You might be interested in two discussions of this issue. One is the opening chapter 
of Jerry Fodor's "The Language of Thought", a piece often referred to as "the Special 
Sciences paper", in which he argues essentially that psychological tokens (e.g., my 
belief at this moment that it is raining out, or this instance of me typing a 
particular word) reduce to physiological tokens, but psychological classes (e.g., the 
belief in general that it is raining) do not similarly reduce.

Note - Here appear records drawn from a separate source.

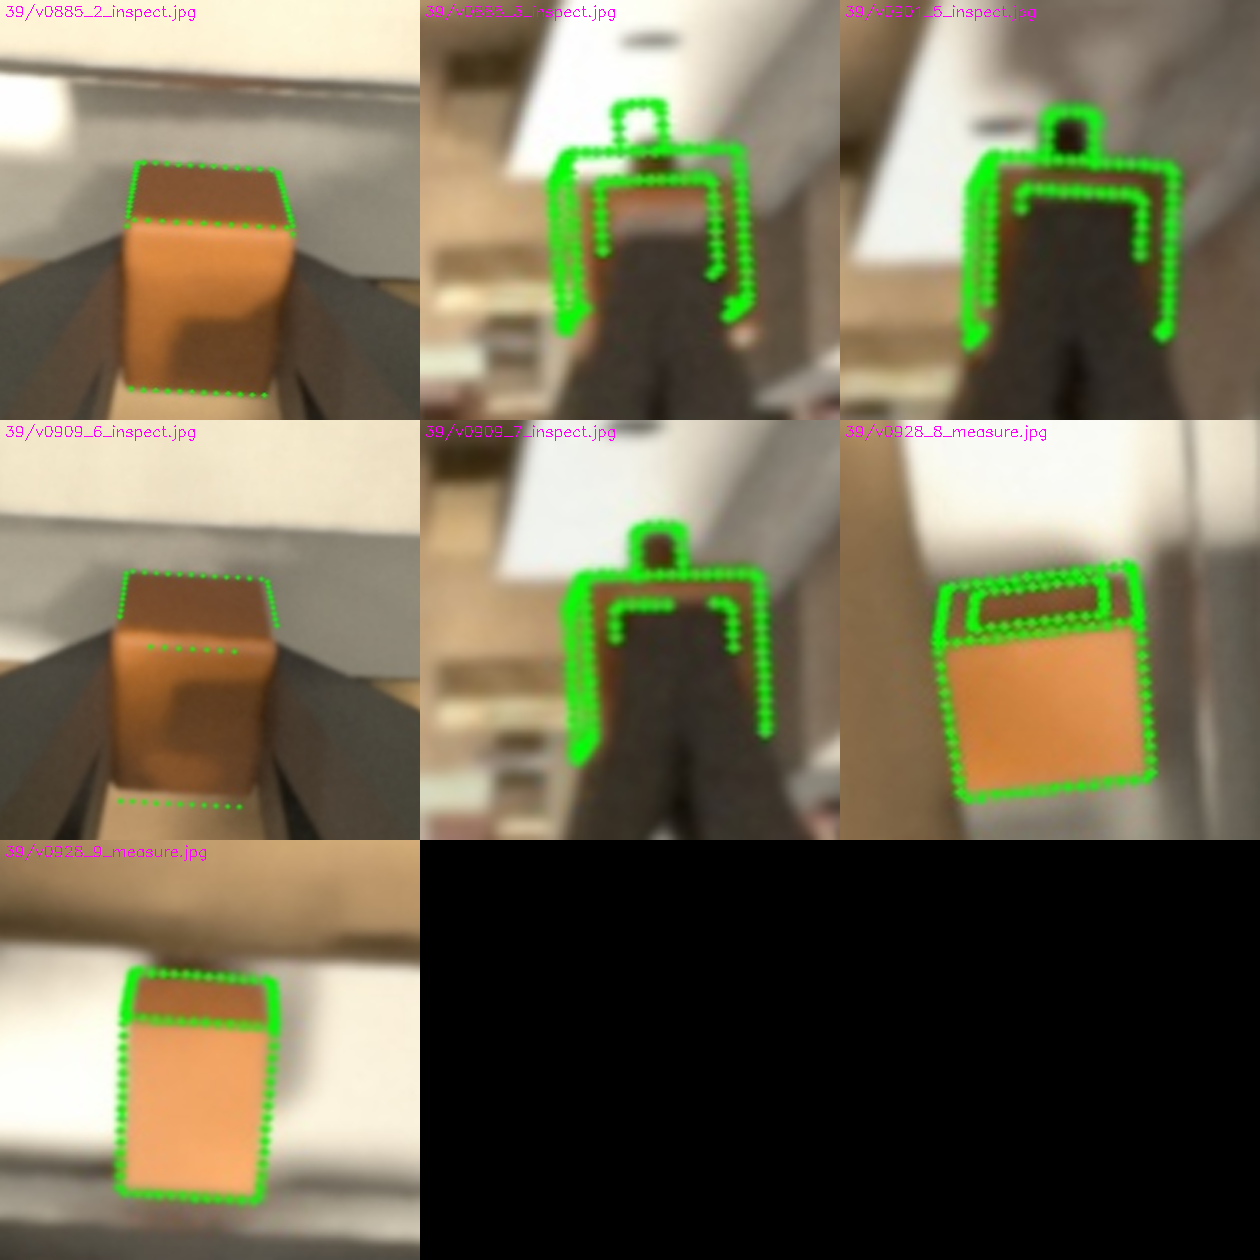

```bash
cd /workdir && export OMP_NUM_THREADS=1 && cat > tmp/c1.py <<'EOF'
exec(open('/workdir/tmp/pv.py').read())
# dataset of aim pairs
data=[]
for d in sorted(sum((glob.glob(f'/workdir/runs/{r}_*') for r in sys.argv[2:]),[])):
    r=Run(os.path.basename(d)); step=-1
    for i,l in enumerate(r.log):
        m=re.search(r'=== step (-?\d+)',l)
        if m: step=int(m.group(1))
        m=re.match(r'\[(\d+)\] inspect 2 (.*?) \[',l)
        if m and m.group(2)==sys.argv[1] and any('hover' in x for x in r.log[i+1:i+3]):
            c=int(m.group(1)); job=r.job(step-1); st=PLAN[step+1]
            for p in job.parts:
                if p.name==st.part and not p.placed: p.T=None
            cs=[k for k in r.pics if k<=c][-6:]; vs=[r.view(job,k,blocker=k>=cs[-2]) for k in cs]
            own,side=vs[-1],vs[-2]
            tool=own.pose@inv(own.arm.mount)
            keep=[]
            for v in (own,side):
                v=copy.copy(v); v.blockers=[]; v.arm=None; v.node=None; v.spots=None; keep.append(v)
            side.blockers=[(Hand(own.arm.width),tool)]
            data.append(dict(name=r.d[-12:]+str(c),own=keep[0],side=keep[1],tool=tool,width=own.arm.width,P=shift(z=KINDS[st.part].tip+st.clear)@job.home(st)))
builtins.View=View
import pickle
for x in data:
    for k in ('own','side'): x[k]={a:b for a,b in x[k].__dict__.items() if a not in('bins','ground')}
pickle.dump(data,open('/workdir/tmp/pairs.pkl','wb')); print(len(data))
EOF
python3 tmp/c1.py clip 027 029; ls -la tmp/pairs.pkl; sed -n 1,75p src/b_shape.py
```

As a result, while 
there is no need to resort to metaphysics, psychology remains necessary: according to 
Fodor (and I agree) one cannot even in principle reduce important psychological laws 
to physical ones. 

The second discussion is one that Daniel Dennett repeated in a number of places, for 
example in Chapter 4 of "Consciousness Explained", essentially that explanation 
_should_ be "pitched" (as you put it) at different levels of analysis depending on the 
purpose of the explanation (essentially just the same argument that you make below). 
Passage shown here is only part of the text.